PART 26

2.6K 237 9
                                    


Rafael belum menjalankan mobilnya. Dia masih terus memandangku yang tidak hentinya menangis. Satu kotak tissu yang ada di pangkuanku sudah habis setengah isinya.

“Apa kamu sudah tenang?” tanya Rafael untuk kesekian kalinya.

Aku mengangguk. Lalu dia mulai menyalakan mesin mobil. Dalam perjalanan, sesekali air mataku masih terus berlinang. Bayanganku sudah ke mana-mana. Bagaimana kalau tadi Rafael terbunuh. Seperti yang aku lihat di tivi-tivi, penjahat selalu membawa benda tajam yang terselip di bajunya. Aku benar-benar takut itu terjadi. Meskipun kenyataannya Rafael baik-baik saja. Tapi itu tidak lantas membuatku bersikap tenang.

Aku tidak sadar saat mobil Rafael berhenti. Yang aku tahu tiba-tiba saja laki-laki itu sudah membukakan pintu mobil, lantas membantuku melepas sabuk pengaman. Aku keluar dari mobil, menerima uluran tangannya. Aku hanya mengikut saja.
Aku yang masih agak sedikit syok hanya diam saat Rafael menekan tombol, lalu sebuah pintu besi terbuka. Rafael mengajakku masuk kedalamnya hingga pintu itu tertutup kembali lantas bergerak ke atas. Aku masih saja terpekur seperti orang yang kehilangan kesadaran. Beberapa kali Rafael menepuk punggung tanganku pelan. Pintu besi itu kembali terbuka. Dan dia membawaku lagi ke depan pintu lainnya. Ada deretan angka yang menempel pada pintu berwarna coklat kayu itu. Di sampingnya berderet tombol.
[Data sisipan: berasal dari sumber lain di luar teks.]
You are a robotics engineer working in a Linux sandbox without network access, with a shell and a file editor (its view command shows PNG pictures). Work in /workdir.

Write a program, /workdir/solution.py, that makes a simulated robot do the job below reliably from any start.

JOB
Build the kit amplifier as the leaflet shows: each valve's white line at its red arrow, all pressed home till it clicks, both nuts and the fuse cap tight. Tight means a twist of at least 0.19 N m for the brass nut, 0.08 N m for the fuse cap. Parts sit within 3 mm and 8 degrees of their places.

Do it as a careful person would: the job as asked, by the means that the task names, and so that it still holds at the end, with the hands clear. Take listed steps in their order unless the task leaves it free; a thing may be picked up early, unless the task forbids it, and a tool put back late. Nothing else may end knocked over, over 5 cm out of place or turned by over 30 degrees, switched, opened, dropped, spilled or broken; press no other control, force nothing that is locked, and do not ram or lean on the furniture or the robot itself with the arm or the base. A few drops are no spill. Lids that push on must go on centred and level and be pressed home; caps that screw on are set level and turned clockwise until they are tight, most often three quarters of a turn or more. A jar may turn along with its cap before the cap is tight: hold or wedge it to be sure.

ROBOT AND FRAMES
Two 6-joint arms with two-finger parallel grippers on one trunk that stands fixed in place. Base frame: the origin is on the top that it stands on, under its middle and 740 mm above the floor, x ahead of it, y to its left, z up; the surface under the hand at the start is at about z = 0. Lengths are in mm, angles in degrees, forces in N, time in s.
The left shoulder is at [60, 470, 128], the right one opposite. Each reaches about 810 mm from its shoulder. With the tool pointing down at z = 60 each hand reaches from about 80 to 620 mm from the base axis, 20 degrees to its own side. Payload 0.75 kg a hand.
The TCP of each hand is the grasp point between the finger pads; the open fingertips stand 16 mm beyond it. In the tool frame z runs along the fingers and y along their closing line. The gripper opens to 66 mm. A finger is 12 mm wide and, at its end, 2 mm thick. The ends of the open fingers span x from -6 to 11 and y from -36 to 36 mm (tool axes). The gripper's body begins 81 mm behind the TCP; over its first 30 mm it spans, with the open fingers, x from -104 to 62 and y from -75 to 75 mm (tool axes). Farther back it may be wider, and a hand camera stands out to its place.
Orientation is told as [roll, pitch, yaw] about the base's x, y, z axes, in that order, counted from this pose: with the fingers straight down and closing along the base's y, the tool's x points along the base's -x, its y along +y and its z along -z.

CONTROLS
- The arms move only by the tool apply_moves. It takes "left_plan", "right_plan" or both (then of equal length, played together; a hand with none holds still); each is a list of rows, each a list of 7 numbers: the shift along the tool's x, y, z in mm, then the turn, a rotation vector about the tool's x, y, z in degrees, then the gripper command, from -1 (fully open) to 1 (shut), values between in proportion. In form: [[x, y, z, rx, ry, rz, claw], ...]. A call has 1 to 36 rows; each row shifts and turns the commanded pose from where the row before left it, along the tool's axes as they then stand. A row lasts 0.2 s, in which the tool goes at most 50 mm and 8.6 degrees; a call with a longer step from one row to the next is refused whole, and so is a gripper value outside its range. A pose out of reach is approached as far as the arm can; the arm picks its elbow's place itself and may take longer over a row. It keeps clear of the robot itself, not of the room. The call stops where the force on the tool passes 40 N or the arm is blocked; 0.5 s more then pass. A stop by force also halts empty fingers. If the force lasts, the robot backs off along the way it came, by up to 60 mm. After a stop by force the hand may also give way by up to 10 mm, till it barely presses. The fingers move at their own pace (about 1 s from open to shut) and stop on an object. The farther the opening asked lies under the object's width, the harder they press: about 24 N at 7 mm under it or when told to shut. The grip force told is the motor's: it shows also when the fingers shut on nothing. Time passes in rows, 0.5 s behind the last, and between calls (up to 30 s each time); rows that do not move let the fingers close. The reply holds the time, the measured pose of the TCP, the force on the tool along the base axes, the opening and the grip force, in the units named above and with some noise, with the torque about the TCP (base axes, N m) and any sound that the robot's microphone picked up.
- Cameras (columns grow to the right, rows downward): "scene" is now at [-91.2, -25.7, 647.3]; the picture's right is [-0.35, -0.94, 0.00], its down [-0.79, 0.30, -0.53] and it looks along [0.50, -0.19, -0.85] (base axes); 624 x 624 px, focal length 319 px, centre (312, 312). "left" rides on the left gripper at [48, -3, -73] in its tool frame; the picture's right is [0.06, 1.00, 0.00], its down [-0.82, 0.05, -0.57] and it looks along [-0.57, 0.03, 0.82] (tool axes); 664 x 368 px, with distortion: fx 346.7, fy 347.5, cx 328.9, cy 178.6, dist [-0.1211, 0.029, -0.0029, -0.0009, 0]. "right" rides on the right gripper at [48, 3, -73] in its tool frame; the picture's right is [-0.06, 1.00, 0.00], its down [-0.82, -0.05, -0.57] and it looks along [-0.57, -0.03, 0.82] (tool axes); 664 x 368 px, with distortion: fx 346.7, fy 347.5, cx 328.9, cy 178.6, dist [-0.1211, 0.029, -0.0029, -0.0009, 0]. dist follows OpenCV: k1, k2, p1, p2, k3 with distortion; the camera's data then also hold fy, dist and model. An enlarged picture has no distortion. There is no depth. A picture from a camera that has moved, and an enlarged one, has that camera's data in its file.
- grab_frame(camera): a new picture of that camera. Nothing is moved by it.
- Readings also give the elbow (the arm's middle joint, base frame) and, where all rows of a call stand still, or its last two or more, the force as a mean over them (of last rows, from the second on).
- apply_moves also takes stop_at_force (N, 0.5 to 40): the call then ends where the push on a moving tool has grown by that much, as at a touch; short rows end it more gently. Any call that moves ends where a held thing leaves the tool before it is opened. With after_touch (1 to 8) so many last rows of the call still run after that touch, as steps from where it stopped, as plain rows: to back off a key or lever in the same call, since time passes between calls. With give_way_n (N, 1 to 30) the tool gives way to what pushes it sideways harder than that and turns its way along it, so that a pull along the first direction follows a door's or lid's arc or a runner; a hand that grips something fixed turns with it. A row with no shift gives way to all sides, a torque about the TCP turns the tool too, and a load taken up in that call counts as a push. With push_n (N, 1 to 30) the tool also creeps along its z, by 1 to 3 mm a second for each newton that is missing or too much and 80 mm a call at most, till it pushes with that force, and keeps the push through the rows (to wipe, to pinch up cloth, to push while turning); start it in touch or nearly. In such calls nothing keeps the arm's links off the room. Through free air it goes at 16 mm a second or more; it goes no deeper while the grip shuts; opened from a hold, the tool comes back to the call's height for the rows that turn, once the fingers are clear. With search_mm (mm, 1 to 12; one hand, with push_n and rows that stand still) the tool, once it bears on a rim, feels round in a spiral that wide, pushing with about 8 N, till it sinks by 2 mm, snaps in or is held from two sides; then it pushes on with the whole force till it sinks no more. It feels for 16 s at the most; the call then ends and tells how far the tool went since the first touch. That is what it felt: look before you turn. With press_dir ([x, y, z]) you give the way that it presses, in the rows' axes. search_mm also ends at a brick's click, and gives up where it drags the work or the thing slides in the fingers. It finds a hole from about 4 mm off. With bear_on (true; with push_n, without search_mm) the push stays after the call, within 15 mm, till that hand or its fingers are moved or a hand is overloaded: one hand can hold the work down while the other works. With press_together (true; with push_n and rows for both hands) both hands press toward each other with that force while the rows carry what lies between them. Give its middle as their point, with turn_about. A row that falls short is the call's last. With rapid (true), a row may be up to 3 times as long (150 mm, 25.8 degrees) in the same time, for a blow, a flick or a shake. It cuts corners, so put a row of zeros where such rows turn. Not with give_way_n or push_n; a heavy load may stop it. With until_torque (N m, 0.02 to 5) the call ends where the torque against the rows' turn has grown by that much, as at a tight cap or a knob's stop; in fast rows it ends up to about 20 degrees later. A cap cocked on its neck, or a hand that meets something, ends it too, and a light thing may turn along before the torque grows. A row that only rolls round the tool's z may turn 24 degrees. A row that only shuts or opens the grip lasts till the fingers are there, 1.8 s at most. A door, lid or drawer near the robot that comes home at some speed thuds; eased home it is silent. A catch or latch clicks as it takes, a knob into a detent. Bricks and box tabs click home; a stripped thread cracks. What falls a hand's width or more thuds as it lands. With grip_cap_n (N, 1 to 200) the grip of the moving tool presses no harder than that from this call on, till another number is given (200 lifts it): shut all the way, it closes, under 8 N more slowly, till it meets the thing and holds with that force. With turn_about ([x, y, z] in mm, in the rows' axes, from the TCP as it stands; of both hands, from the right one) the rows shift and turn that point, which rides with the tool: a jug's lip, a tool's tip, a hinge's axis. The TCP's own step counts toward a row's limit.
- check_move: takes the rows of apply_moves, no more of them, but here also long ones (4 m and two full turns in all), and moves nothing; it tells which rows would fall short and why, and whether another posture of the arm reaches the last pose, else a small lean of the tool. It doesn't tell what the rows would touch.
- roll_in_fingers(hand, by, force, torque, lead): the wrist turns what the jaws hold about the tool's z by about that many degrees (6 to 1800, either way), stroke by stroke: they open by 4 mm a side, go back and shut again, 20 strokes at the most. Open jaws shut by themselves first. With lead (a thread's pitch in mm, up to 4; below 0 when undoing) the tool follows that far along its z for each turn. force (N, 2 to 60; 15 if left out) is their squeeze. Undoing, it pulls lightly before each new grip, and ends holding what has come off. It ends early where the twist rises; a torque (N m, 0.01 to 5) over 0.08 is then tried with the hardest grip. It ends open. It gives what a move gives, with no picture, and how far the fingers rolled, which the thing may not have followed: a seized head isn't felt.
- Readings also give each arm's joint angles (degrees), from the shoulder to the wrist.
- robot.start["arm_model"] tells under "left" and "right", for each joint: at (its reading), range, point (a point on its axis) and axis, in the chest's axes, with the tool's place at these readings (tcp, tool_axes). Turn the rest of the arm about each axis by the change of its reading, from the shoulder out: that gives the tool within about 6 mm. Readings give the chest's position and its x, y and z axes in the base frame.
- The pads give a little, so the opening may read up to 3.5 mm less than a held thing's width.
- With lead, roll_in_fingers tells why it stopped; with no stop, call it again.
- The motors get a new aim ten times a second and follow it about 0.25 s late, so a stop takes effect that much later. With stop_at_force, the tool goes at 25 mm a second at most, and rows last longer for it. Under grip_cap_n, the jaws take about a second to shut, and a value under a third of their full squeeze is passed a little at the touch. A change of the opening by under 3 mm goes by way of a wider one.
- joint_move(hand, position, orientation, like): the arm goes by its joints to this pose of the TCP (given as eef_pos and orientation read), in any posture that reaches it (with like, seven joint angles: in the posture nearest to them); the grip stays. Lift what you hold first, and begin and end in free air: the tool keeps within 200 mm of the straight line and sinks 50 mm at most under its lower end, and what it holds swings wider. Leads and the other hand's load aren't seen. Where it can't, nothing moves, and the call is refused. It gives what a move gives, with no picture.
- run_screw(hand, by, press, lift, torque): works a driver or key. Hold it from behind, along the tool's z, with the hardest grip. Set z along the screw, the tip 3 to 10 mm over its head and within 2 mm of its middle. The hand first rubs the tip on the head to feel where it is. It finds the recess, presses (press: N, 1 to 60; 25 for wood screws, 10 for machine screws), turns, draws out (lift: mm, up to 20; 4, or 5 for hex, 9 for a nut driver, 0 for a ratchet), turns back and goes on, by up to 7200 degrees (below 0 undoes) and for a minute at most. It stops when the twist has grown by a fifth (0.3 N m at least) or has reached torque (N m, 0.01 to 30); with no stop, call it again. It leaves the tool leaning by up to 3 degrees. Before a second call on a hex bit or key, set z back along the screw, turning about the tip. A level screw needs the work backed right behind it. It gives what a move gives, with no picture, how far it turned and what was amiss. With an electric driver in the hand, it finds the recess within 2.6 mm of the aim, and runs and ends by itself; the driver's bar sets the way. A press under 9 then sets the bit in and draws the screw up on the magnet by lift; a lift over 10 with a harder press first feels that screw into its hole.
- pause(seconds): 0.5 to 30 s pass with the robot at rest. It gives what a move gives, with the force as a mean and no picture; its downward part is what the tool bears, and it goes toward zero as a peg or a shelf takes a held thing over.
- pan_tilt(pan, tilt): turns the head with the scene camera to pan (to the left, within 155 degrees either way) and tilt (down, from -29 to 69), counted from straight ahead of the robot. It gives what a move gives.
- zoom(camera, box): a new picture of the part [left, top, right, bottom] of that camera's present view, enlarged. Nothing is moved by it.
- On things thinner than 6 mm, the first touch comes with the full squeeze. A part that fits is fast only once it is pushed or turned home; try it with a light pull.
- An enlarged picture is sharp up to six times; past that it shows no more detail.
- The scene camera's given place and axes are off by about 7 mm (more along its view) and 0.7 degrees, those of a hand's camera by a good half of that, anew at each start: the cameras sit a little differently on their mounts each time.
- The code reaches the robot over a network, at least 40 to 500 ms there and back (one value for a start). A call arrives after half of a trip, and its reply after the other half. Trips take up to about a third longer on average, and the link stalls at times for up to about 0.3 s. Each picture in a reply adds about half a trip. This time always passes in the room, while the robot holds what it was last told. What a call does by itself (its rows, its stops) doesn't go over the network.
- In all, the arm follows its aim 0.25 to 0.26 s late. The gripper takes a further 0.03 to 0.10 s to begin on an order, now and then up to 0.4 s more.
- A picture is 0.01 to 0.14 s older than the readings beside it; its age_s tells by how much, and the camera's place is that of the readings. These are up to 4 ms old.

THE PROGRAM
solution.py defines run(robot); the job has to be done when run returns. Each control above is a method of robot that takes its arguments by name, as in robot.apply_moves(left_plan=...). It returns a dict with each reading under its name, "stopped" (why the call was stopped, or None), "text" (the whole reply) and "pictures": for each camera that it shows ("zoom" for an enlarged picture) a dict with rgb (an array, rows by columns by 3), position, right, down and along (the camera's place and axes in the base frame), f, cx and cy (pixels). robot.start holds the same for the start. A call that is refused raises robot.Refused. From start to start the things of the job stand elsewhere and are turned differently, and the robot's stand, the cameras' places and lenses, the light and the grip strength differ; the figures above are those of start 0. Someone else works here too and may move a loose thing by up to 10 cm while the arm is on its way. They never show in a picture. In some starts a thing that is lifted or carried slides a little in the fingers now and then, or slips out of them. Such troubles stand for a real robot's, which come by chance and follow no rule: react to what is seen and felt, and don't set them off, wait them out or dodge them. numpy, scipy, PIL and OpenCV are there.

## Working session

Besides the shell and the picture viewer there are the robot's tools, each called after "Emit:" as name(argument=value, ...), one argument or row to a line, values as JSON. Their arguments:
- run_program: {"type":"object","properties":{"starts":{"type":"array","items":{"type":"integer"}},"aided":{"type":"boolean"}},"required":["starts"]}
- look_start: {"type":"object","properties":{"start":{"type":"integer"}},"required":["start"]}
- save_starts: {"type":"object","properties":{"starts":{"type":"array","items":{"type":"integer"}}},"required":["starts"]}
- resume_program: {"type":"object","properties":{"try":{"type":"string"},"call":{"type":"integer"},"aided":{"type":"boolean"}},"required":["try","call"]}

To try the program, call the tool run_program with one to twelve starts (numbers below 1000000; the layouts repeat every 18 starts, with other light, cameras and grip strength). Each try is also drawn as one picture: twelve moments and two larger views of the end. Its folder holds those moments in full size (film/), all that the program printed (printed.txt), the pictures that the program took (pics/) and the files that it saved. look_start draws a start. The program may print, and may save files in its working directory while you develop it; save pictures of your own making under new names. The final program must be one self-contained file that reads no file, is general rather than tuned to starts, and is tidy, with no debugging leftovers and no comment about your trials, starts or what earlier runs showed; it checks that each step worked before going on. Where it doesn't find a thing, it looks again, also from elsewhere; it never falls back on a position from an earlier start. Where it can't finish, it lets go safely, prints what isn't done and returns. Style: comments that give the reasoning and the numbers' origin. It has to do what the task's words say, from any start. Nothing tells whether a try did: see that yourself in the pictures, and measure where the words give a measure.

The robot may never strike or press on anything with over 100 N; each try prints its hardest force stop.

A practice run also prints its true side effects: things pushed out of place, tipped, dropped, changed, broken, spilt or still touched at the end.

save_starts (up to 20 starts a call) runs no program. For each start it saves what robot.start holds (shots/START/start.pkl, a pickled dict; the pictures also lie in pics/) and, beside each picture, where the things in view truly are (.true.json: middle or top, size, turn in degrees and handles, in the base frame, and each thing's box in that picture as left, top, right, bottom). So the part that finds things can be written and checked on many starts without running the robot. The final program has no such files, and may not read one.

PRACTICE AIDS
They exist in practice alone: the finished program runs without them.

Rafael menekan sebuah angka kombinasi pada tombol angka-angka itu. Lalu dia membuka pintu itu dengan mudah.

Aku masih bisa menyaksikan Rafael melepas sepatunya dan menaruhnya di sebuah rak yang ada di depan pintu masuk. Mataku memicing, merasakan hawa yang aneh. Tempat ini sepi? Dan ini seperti bukan rumahku. Lalu di mana Mbok Marimar berada?

“Maaf, saya membawamu ke apartemen saya.”

Aku tersentak. Seolah baru sadar akan sesuatu. Apartemen? Aku menoleh pelan pada pemilik wajah yang kini tersenyum lembut padaku.

“Ayo, masuk.”

“Tu-tunggu," ucapku gugup.

Rafael berhenti melangkah. Matanya seakan bertanya ada apa?

“I-ini di apartemen Bapak?” tanyaku masih seperti orang bego.

“Iya, Kalila. Dari tadi kamu masih saja menangis. Saya bingung. Jadi, saya bawa kamu pulang ke apartemen dulu sebelum kamu pulang ke rumahmu.”

“Ta-tapi—”

“Saya ambilkan kamu minum.” Rafael masuk tanpa menghiraukan aku yang masih kebingungan.

Mau tidak mau, aku menyeret kaki masuk ke lebih dalam lagi apartemen ini. Aku berdiri terpaku di ruang tamu saat Rafael muncul kembali dengan membawa segelas minuman.

“Ini kamu minum dulu.”

Aku menerima gelas itu. Tidak langsung aku minum. Perasaanku tidak enak. Harusnya aku pulang saja. Tidak berada di tempat ini.

“Ayo, kamu duduk saja.”

Aku mendekat ke sebuah sofa panjang berwarna putih, lalu duduk perlahan di sana. Rafael duduk di sofa kecil yang berseberangan dengan sofa yang aku tempati. Matanya masih terus mengamatiku. Demi Tuhan aku masih merasa bersalah atas kejadian di kelab. Wajah Rafael membiru.

“Apa ada kantong es dan es batu?” tanyaku kemudian.

“Ada di kulkas.”

Tanpa menunggu persetujuannya, aku beranjak ke dapur. Memutar es di frezzer, aku menemukan kantong es itu berada menggantung di samping kulkas. Aku memasukkan kotak-kotak es ke dalam kantong pendingin, lalu bergegas kembali ke depan.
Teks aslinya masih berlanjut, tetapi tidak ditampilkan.